12/14/2016 11:00 AM EST
By Sarah Eilers Fifty years ago, renowned American documentary filmmaker George C. Stoney made a series of short training films tackling a tough topic: how police respond to people who are mentally ill, suicidal, or alcoholic, how to do so more effectively, and why the officers should care. One film in that series, The Cry […]
THE CRY FOR HELP, 1962
By Sarah Eilers
Fifty years ago, renowned American documentary filmmaker George C. Stoney made a series of short training films tackling a tough topic: how police respond to people who are mentally ill, suicidal, or alcoholic, how to do so more effectively, and why the officers should care.
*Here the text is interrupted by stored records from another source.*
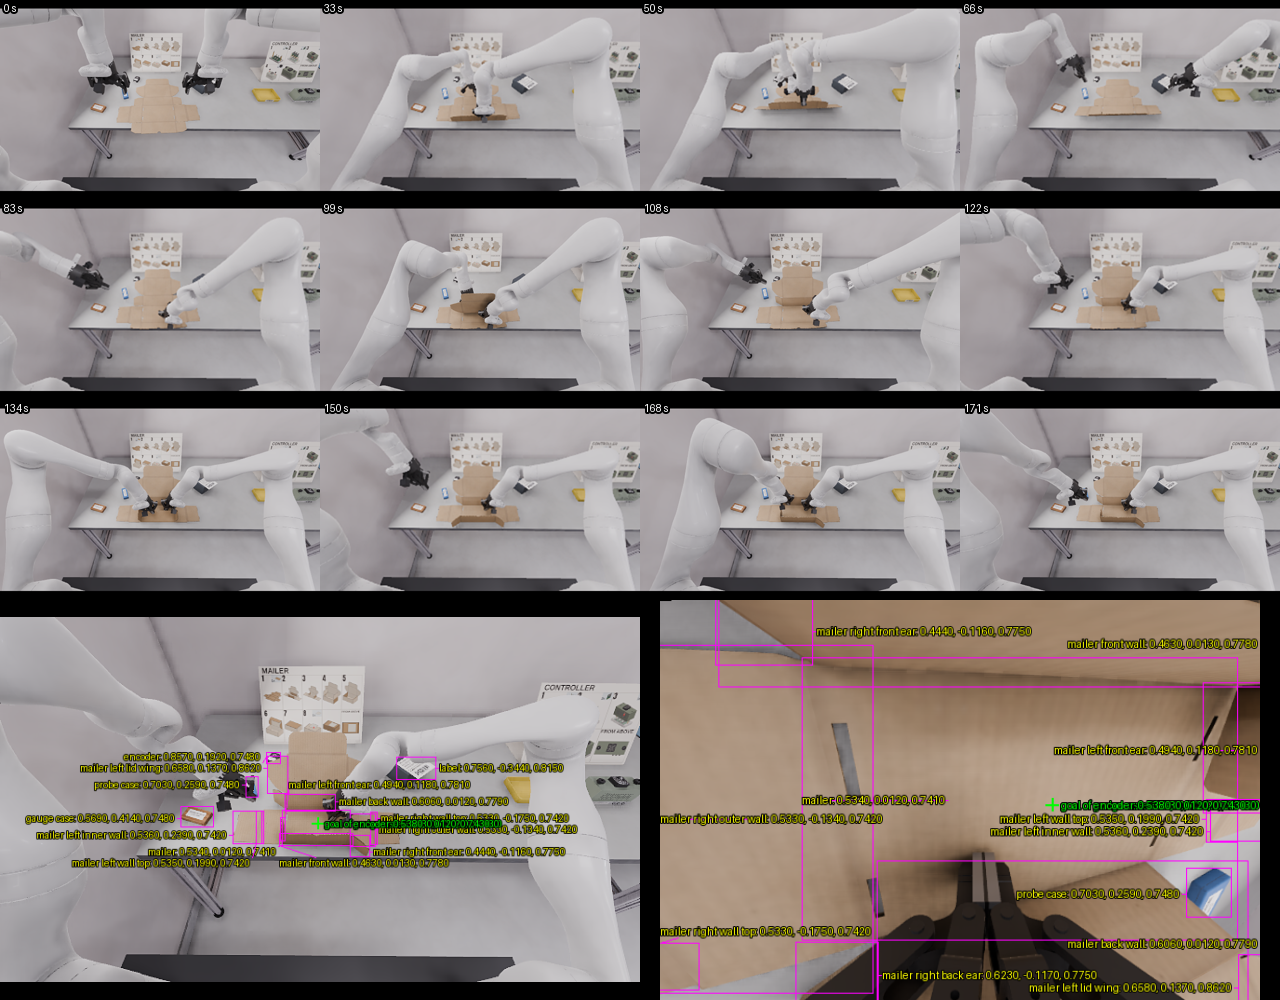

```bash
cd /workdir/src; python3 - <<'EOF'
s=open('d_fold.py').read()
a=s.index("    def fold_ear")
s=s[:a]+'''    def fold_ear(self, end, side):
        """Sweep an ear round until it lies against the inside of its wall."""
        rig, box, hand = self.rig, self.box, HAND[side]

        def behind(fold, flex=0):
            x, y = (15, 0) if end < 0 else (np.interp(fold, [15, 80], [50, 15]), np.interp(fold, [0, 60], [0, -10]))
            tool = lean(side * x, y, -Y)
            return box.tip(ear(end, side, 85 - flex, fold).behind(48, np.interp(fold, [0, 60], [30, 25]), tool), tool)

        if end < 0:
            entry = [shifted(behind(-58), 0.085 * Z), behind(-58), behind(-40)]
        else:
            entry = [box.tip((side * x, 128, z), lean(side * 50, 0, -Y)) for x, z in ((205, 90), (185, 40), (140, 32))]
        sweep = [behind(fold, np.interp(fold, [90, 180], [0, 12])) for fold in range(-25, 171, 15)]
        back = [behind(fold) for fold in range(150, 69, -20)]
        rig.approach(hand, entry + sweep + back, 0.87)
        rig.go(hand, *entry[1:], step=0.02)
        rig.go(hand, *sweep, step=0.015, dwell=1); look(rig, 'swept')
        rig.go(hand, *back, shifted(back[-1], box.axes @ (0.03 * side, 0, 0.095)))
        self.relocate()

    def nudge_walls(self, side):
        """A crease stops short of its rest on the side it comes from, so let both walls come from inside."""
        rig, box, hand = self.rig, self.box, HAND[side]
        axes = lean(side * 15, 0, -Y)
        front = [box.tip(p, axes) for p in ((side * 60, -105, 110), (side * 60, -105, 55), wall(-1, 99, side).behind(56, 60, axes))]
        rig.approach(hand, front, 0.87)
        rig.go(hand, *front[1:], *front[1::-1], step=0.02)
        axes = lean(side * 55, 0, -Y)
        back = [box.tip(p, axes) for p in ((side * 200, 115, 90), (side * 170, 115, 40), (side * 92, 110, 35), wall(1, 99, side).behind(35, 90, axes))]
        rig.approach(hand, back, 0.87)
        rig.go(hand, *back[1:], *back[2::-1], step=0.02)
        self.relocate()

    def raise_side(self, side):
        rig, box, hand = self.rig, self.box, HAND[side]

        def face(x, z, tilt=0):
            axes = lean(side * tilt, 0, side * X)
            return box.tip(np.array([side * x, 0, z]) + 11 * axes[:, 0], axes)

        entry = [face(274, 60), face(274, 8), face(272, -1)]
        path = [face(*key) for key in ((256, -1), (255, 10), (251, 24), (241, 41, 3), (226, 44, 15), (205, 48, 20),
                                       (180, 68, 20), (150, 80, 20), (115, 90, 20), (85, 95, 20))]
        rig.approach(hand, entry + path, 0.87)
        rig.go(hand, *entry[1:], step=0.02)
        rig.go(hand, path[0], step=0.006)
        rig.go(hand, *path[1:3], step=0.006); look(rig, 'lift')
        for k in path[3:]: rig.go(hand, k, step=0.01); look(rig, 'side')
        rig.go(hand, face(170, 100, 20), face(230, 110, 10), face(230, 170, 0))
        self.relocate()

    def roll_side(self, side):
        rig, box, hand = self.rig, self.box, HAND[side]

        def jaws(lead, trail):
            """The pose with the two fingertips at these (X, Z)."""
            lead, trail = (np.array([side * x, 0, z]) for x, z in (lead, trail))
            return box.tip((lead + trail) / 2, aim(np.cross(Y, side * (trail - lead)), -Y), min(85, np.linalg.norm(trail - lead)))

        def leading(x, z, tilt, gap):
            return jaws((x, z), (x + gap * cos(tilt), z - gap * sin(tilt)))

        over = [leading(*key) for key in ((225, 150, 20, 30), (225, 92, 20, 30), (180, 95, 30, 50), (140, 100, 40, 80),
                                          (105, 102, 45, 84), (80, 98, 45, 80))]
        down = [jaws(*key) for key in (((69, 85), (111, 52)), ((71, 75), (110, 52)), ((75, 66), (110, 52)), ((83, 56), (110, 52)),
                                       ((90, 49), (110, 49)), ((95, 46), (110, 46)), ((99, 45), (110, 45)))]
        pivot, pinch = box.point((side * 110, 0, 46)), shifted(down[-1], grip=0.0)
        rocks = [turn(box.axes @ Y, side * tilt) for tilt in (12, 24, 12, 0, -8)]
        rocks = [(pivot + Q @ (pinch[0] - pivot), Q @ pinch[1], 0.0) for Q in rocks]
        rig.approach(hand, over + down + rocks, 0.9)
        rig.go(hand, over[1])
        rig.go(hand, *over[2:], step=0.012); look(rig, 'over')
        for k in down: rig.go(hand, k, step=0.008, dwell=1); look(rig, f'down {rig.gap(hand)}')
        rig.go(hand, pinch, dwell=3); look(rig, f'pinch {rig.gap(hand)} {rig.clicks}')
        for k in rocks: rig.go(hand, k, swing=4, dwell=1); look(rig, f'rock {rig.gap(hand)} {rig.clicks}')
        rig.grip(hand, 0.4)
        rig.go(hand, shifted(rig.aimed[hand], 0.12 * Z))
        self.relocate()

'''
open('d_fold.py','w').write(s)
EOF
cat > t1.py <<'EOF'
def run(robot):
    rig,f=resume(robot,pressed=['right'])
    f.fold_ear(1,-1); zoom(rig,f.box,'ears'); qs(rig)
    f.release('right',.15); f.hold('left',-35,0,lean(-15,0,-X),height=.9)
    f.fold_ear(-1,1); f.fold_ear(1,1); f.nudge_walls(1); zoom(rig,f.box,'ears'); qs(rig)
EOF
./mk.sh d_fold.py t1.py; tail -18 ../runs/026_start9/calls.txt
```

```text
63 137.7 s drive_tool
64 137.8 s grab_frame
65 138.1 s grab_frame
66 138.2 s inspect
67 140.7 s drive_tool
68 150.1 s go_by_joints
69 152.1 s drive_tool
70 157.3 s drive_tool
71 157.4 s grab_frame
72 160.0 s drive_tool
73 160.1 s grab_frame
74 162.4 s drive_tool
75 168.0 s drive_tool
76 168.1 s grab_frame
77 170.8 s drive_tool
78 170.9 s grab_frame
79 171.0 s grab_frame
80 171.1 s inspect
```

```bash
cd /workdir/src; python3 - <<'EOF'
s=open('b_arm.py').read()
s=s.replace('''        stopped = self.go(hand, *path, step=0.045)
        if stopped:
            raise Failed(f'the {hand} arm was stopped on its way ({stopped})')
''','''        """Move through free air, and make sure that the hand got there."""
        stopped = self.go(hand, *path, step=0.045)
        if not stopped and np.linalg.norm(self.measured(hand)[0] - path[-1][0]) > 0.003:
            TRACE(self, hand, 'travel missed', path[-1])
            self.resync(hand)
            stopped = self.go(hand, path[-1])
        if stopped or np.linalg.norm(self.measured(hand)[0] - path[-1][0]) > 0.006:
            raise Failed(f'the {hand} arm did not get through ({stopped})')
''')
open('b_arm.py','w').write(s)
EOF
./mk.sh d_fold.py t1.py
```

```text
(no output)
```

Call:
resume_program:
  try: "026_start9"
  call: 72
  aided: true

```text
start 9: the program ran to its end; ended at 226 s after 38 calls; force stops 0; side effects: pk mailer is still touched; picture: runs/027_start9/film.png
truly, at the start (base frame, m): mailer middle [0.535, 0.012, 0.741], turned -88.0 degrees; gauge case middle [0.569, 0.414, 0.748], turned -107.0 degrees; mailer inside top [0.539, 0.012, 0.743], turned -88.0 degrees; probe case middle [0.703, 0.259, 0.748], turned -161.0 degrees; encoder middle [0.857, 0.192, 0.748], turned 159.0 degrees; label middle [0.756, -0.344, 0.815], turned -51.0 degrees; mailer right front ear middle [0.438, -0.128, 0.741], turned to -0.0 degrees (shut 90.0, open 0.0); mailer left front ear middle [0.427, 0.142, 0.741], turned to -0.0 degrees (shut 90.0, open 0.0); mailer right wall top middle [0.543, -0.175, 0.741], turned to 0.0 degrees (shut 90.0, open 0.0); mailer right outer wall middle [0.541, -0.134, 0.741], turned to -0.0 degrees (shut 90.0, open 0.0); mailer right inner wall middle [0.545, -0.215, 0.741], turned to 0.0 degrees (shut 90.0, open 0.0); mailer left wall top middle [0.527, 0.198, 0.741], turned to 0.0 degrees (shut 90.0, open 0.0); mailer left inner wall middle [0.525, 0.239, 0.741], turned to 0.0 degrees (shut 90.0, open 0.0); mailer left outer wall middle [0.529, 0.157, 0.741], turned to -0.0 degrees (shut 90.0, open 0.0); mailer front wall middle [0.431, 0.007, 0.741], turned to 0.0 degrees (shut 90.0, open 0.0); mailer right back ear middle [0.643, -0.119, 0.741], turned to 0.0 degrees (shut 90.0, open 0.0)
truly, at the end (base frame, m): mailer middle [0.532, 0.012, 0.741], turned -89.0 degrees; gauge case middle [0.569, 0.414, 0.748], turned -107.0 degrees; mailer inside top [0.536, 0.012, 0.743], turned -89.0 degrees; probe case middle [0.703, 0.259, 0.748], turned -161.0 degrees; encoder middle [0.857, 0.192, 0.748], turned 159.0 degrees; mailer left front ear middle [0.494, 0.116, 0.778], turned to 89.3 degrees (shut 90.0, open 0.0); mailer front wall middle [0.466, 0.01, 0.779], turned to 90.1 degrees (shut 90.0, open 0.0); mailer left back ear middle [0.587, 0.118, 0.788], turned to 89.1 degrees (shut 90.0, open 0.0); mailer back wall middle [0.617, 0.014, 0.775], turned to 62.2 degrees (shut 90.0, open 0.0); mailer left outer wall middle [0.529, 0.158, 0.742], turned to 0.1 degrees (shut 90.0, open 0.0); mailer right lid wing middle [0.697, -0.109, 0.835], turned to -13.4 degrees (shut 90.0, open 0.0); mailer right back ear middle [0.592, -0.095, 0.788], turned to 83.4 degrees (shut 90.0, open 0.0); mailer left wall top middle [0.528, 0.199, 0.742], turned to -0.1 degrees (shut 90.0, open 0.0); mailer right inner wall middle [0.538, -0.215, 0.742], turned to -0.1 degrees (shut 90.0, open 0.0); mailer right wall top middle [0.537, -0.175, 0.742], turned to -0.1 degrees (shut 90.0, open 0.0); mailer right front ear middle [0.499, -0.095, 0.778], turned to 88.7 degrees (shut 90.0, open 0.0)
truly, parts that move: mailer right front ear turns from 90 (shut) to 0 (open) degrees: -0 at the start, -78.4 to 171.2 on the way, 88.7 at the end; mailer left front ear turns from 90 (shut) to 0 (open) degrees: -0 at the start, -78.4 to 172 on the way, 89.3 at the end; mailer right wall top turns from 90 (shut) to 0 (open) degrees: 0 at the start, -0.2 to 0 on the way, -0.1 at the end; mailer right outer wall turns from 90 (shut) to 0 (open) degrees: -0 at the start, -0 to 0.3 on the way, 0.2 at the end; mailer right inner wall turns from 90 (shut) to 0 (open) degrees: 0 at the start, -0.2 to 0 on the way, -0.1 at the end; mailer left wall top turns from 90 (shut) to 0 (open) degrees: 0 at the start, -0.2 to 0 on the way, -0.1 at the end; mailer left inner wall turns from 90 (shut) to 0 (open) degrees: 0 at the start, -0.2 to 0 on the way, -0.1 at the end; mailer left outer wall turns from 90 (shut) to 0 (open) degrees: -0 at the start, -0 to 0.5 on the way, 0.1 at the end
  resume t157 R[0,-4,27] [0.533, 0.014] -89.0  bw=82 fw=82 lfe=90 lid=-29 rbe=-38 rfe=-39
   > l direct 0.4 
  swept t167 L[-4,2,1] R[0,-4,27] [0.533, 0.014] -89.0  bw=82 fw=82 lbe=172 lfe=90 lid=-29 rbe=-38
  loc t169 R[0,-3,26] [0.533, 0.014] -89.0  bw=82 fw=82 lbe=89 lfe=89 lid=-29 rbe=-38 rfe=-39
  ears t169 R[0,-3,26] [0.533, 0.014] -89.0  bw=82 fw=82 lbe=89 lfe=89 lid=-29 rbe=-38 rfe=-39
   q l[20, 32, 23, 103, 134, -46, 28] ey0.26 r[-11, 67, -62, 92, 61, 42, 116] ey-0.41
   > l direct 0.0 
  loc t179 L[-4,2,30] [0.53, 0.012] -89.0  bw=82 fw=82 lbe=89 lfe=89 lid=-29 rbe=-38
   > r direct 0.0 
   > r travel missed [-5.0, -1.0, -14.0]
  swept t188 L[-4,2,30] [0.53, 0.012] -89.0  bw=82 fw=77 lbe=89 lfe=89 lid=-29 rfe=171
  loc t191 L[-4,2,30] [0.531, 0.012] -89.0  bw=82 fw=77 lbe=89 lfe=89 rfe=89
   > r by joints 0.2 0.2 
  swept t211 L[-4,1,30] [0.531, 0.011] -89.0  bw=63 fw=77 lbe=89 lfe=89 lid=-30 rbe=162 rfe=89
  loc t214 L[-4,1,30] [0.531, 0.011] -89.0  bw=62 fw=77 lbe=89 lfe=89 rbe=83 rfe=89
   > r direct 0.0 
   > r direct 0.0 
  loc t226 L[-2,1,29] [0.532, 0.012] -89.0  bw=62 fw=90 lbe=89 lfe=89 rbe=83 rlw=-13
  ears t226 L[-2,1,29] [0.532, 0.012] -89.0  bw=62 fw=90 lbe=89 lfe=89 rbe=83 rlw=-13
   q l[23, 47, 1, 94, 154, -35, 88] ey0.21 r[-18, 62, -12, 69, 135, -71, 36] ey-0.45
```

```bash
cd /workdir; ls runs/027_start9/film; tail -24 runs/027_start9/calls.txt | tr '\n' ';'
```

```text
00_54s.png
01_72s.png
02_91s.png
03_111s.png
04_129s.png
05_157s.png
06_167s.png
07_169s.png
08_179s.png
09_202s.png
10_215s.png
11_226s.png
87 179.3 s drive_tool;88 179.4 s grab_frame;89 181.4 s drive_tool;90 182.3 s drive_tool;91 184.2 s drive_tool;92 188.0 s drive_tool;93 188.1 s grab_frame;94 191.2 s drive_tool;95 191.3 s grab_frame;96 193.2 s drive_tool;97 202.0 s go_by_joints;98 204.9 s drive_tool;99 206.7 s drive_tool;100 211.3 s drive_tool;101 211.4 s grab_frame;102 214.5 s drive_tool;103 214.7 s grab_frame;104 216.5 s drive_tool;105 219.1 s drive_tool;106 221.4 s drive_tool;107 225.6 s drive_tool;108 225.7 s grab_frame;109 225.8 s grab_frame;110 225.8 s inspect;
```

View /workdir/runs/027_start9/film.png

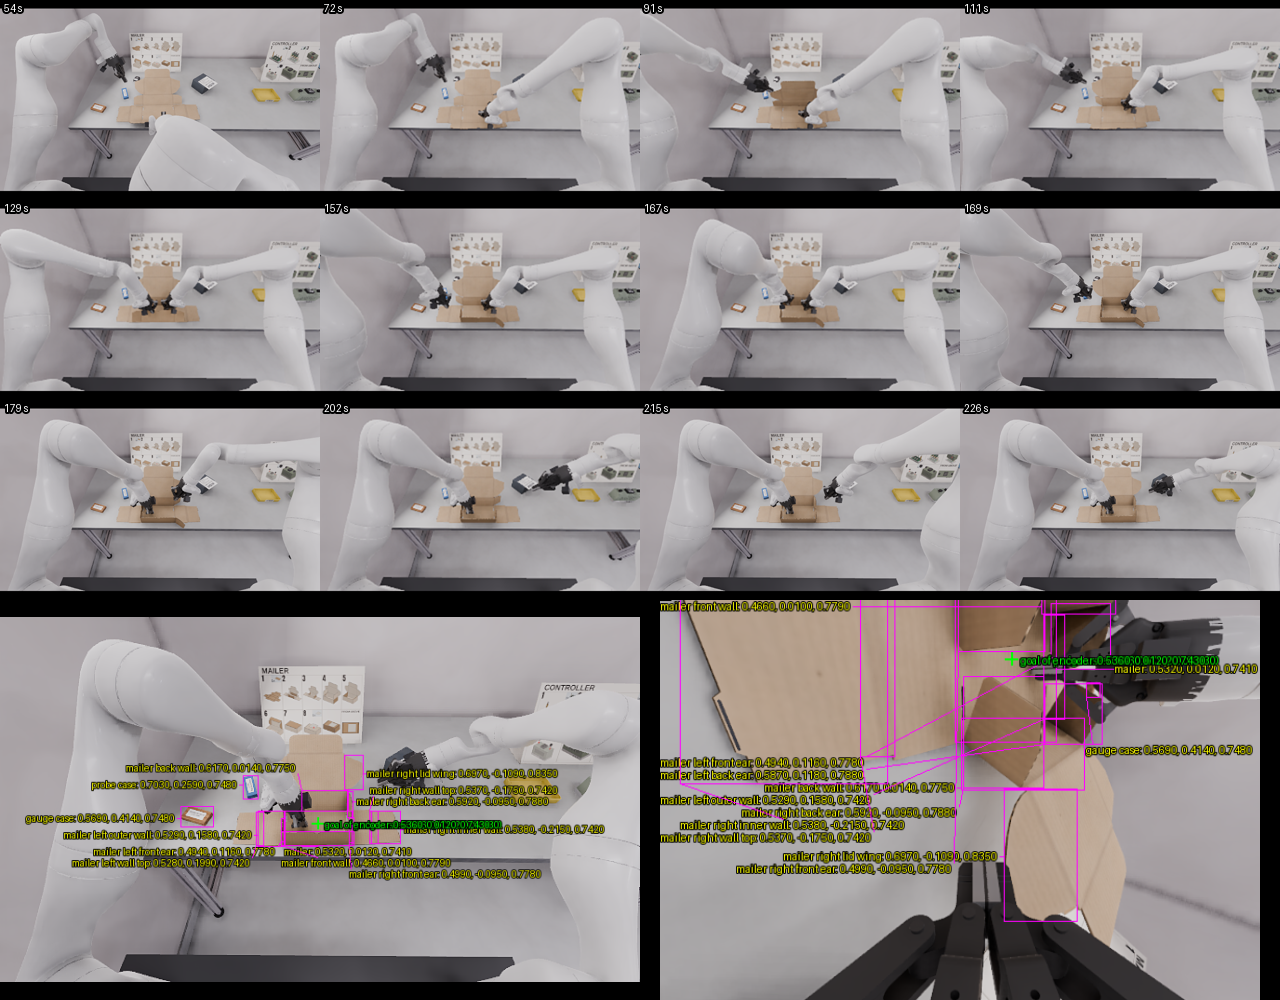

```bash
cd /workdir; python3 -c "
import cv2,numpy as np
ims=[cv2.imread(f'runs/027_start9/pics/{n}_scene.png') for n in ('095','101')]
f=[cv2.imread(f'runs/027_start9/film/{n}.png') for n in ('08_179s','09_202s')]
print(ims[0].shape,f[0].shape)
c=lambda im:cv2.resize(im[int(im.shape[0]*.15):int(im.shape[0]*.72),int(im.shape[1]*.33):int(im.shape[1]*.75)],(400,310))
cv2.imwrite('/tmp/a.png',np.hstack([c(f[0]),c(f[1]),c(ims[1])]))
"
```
One film in that series, The Cry for Help, 1962, offers a frank depiction of people at risk for suicide. They’re lonely, ashamed, desperate, and ready to choose a permanent solution to their problems. Stoney’s film urges police officers—and other viewers—to understand suicide threats and attempts for what they are: pleas for help and attention that should be answered. The films were intended to be shown to police officers in discussion sessions, with accompanying written material.
The film opens with a focus on people in police custody. In this setting, law enforcement is directly responsible for the welfare of an individual. Officers and guards should know how to identify those most at risk for self-harm, and the film doesn’t shy away from specifics. “He was arrested for molesting a child,” says an officer as a middle-aged man, his head hung low, is marched into the booking room. Later, the man, a married teacher with two sons, sobs in a corner of his cell.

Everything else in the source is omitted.